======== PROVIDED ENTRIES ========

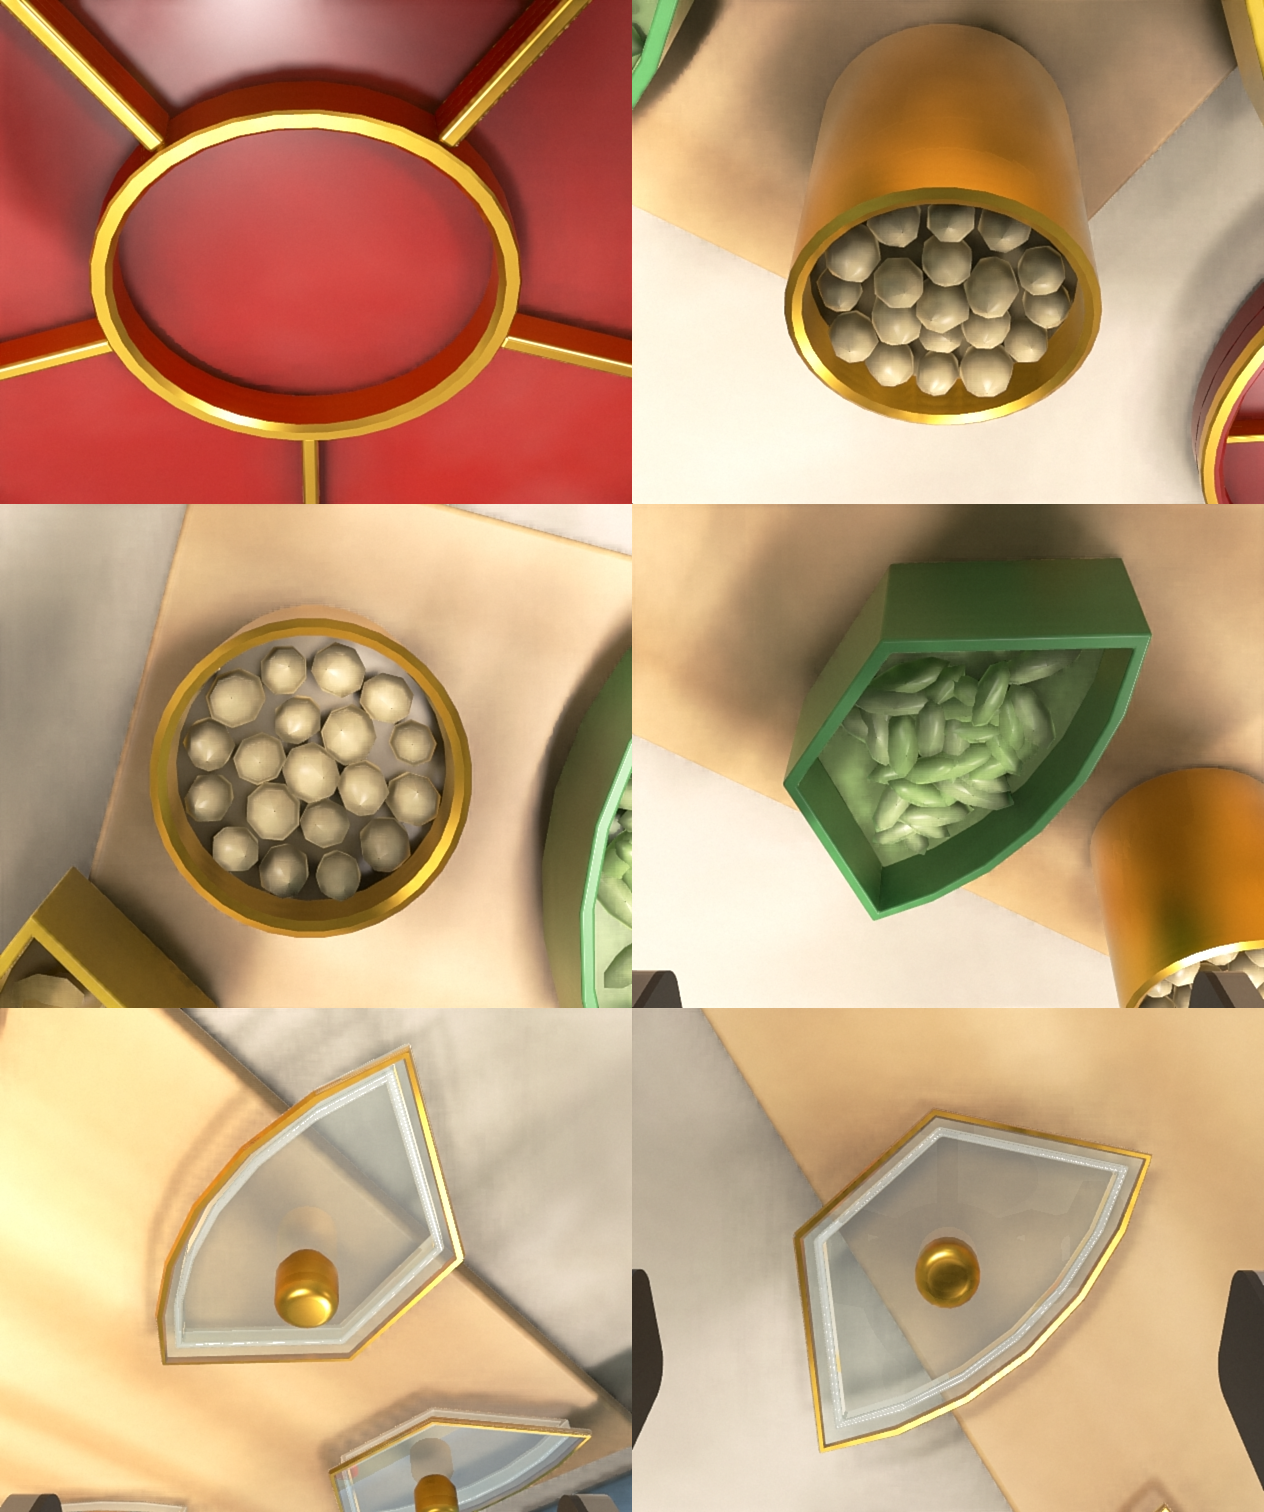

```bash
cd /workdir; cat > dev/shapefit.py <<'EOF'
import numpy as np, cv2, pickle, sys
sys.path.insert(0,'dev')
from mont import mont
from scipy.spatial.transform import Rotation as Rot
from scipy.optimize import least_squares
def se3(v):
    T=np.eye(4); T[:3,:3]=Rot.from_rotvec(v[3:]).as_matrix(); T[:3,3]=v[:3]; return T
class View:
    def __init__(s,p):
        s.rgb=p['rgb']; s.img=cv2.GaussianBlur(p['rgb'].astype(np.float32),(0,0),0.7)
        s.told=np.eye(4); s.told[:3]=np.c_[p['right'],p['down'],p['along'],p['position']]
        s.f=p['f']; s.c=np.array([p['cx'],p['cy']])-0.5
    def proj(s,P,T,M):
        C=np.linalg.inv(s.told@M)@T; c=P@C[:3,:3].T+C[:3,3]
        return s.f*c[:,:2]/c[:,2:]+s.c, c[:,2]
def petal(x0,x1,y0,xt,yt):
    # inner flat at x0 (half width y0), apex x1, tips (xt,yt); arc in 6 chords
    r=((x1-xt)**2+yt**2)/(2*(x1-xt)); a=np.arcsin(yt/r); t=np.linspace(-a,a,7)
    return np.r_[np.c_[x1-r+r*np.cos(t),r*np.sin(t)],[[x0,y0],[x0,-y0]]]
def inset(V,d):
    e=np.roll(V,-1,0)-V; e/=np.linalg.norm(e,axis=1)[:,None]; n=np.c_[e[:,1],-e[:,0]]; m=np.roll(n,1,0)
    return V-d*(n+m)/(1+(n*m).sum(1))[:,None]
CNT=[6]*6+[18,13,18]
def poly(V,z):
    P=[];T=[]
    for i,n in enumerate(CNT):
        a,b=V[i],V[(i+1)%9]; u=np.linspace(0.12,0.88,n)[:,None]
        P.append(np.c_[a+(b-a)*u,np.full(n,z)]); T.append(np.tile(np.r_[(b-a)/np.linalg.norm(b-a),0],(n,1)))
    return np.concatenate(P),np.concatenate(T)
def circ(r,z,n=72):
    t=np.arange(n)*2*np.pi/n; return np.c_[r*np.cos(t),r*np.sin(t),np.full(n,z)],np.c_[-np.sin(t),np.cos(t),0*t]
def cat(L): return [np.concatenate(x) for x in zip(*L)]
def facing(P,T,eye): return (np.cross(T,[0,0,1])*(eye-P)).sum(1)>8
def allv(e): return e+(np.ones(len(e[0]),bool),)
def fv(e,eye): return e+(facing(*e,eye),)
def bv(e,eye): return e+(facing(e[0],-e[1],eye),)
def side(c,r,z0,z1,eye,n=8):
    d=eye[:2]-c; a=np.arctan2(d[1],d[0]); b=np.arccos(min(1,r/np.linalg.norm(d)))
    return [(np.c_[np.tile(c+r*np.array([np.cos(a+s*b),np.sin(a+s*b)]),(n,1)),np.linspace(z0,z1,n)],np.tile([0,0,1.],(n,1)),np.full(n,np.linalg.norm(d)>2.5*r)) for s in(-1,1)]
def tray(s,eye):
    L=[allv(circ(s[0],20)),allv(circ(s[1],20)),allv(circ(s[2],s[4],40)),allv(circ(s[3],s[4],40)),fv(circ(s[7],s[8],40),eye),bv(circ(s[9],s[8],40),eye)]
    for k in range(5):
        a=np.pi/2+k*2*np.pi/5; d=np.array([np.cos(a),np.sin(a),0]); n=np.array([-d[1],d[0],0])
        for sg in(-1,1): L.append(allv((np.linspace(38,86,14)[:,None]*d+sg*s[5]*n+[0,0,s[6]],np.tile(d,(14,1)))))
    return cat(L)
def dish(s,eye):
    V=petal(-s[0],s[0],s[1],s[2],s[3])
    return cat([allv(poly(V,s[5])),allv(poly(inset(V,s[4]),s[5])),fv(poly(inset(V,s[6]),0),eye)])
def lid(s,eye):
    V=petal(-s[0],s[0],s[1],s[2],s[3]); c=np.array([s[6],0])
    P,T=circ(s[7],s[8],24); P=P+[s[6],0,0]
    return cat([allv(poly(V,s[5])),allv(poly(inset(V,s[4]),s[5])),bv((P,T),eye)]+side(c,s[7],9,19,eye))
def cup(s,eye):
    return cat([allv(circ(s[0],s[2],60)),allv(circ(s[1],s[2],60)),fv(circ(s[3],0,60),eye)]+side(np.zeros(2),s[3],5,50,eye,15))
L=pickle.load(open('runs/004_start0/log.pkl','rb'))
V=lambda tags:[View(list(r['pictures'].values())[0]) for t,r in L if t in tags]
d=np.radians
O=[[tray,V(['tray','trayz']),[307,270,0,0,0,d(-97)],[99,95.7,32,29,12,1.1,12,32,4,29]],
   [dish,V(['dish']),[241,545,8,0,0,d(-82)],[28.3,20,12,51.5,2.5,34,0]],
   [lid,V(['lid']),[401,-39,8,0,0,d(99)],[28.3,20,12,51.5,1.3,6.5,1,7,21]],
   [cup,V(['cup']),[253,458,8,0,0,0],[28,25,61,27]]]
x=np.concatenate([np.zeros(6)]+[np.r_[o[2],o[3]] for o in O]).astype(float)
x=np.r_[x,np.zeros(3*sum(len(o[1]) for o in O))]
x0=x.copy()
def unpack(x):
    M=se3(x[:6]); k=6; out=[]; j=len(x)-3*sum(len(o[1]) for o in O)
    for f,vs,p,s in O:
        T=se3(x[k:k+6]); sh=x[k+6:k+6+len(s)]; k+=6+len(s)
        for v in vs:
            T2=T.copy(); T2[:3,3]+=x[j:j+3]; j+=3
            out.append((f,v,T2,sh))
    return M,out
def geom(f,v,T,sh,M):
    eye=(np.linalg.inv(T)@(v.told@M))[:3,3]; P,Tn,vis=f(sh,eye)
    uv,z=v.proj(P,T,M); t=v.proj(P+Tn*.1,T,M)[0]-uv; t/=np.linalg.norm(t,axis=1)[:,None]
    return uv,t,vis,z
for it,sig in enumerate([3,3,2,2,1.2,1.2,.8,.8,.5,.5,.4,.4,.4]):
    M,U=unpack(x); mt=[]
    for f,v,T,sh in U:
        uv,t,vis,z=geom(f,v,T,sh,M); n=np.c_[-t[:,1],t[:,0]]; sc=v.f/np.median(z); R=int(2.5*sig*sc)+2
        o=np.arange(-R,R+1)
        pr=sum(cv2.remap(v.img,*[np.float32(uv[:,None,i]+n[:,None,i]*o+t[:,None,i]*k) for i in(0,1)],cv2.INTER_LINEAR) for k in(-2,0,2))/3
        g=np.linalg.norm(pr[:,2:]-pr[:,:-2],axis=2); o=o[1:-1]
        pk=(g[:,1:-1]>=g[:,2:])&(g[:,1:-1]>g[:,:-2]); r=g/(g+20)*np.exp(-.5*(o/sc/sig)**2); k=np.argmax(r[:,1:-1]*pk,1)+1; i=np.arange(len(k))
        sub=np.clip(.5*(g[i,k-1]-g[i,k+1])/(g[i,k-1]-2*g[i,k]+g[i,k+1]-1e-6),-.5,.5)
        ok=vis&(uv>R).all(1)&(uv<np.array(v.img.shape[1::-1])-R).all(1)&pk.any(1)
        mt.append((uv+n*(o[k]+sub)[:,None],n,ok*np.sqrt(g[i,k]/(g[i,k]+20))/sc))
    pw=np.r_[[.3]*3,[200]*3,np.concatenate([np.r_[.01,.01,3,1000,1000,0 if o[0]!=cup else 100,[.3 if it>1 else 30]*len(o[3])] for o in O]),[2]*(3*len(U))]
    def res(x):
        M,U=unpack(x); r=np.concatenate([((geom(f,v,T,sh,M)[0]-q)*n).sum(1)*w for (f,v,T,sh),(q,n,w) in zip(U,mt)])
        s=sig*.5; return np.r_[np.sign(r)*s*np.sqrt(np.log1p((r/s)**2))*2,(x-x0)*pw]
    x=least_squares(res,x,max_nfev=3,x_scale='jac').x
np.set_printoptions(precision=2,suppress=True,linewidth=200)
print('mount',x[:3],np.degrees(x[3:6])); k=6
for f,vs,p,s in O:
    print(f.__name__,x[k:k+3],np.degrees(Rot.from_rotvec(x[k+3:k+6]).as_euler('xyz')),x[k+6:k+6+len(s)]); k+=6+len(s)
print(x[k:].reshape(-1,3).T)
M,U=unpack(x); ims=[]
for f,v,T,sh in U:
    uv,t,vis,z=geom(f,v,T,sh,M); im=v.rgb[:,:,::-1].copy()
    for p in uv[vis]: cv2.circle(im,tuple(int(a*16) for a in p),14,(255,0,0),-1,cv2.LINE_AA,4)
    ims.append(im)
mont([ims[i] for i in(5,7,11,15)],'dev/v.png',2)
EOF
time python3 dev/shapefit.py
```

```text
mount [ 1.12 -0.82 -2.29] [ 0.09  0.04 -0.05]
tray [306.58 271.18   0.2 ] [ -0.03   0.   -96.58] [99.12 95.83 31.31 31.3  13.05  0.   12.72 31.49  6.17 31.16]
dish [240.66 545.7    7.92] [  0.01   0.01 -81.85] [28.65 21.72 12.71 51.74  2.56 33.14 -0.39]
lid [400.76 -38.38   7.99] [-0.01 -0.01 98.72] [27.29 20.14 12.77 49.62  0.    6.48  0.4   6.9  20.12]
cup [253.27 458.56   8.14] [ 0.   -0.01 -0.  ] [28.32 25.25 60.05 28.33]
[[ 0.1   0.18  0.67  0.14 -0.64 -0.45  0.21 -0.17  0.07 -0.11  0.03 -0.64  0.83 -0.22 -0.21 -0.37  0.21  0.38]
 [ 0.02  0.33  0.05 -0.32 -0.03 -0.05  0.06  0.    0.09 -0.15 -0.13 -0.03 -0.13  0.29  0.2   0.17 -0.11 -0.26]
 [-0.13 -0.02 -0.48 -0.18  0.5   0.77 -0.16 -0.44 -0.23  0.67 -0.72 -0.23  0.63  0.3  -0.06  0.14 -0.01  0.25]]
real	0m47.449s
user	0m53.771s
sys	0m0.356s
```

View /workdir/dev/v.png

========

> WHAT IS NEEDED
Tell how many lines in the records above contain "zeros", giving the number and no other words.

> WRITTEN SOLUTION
3